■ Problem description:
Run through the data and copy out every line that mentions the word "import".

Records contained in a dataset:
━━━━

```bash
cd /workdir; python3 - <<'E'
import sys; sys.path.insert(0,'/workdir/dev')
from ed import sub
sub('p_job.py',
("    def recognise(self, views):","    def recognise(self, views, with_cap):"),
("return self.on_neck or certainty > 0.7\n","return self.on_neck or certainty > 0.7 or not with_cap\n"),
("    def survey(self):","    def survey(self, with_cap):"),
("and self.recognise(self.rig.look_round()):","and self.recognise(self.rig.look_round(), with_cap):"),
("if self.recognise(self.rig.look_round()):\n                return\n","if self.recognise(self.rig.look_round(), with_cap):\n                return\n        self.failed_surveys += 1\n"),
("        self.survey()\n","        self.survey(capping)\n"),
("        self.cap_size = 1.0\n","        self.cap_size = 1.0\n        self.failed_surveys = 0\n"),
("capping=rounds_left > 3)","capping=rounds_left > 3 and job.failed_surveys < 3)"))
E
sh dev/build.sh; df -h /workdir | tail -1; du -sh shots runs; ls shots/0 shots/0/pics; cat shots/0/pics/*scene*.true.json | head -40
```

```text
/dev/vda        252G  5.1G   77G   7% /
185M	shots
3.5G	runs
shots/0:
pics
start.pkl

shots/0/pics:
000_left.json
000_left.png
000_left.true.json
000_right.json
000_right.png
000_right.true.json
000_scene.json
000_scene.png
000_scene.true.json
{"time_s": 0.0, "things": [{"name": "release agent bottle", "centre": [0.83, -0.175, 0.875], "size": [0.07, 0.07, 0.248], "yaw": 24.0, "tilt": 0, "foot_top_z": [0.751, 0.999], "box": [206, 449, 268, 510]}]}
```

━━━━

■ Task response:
import sys; sys.path.insert(0,'/workdir/dev')
from ed import sub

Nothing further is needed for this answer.